The distribution of matter throughout the universe during the course of the universe’s history has been followed by an international team of researchers. The Cosmic Microwave Background (CMB), the first light to shine freely in the universe, was employed in this study to examine the cosmos’ invisible stuff and verify that observations support our hypotheses.
Currently, depending on how you look at it, our knowledge of the universe is either quite restricted or appallingly so. The Standard Model of Cosmology is a theory that has done a great job of explaining what we see. Dark matter and dark energy, however, are two essential components of it, and we have absolutely no understanding of what they are. A false concept is a dark matter. Since it solely interacts with gravity and not light, it is not dark but rather invisible.
Because galaxy clusters are large formations that are packed with dark matter, the team used the Atacama Cosmology Telescope in the high Chilean Andes to monitor small changes to the CMB due to these structures.
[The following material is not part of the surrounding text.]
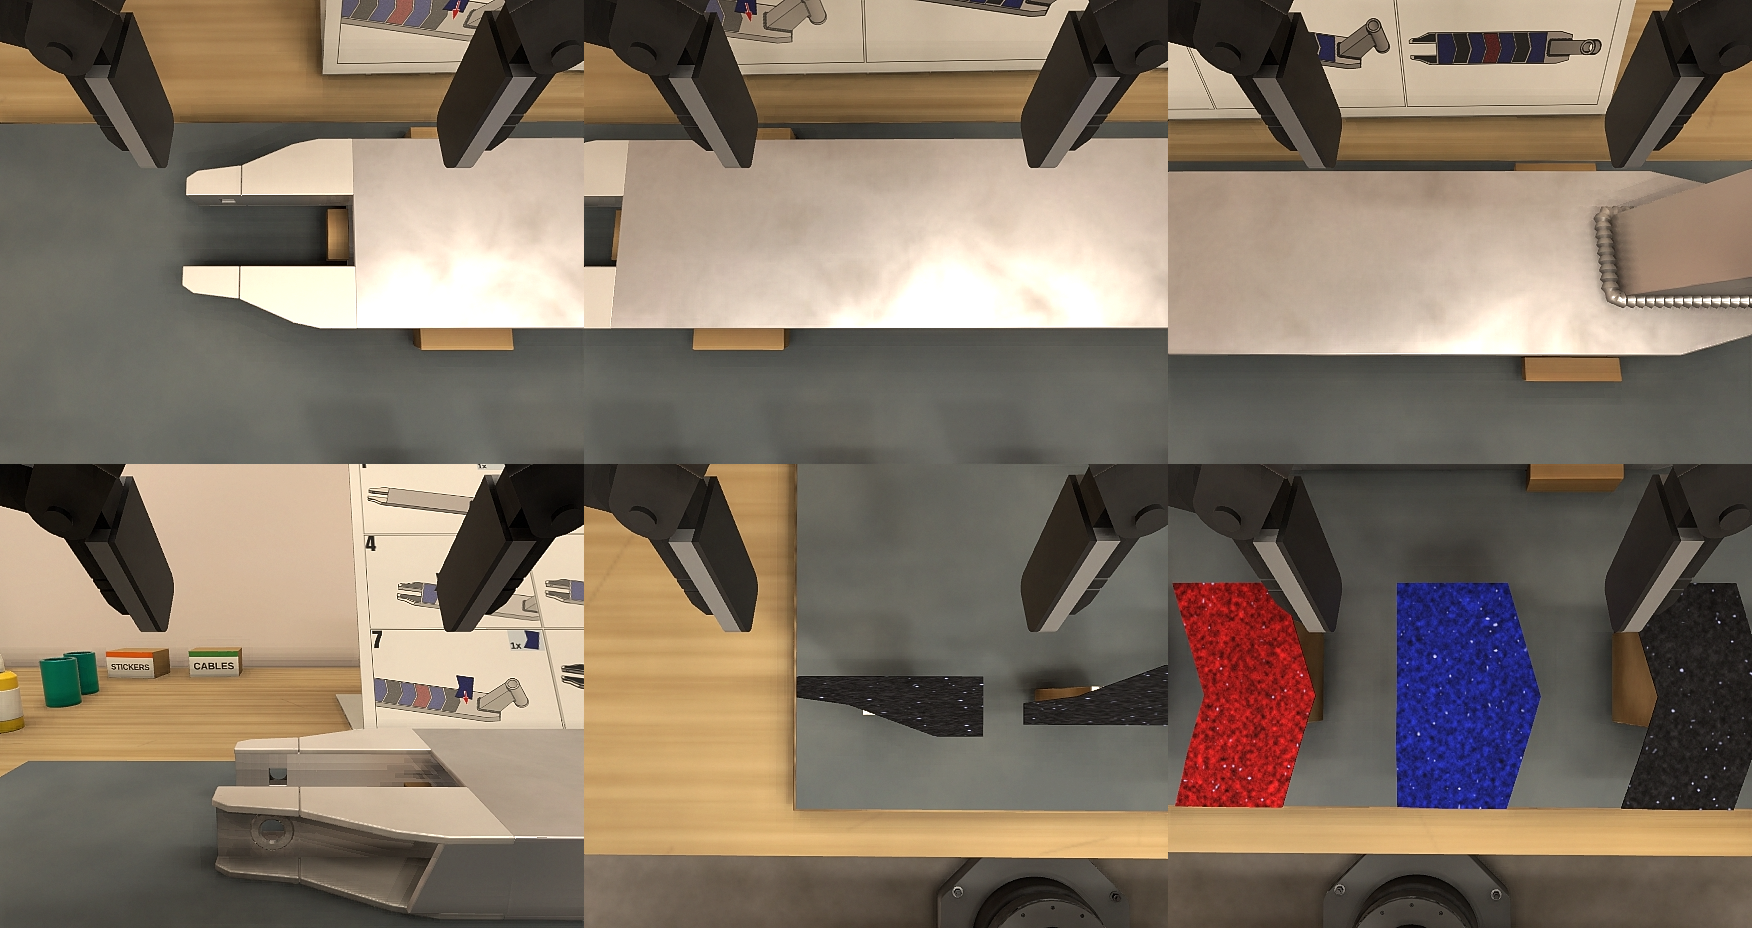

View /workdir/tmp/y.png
The modifications offer a map of the distribution of both visible and unseen stuff in the cosmos.
According to Mathew Madhavacheril of the University of Pennsylvania, the main author of one of the studies, “We’ve made a new mass map using distortions of light left over from the Big Bang.” Surprisingly, it offers measurements that demonstrate that the ‘lumpiness’ of the universe and the rate at which it is expanding after 14 billion years of evolution are exactly what you’d anticipate from our traditional cosmology model based on Einstein’s theory of gravity.
We should be quite thrilled about this. Despite its limitations, our model still has a lot of explanatory power. But there is a problem on the horizon: the so-called Cosmological Crisis. The results of several methods for calculating the universe’s expansion rate vary. The lumpiness could indicate that dark matter was not as lumpy as predicted. However, the lumps on this map are the perfect size.
Frank Qu, a Cambridge Ph.D. candidate and the lead author of one of the new articles, said of the findings, “When I first saw them, our measurements were in such good agreement with the underlying theory that it took me a moment to process the results.” It will be intriguing to watch how this potential disagreement between various measurements will be addressed, but we still don’t know what dark matter is.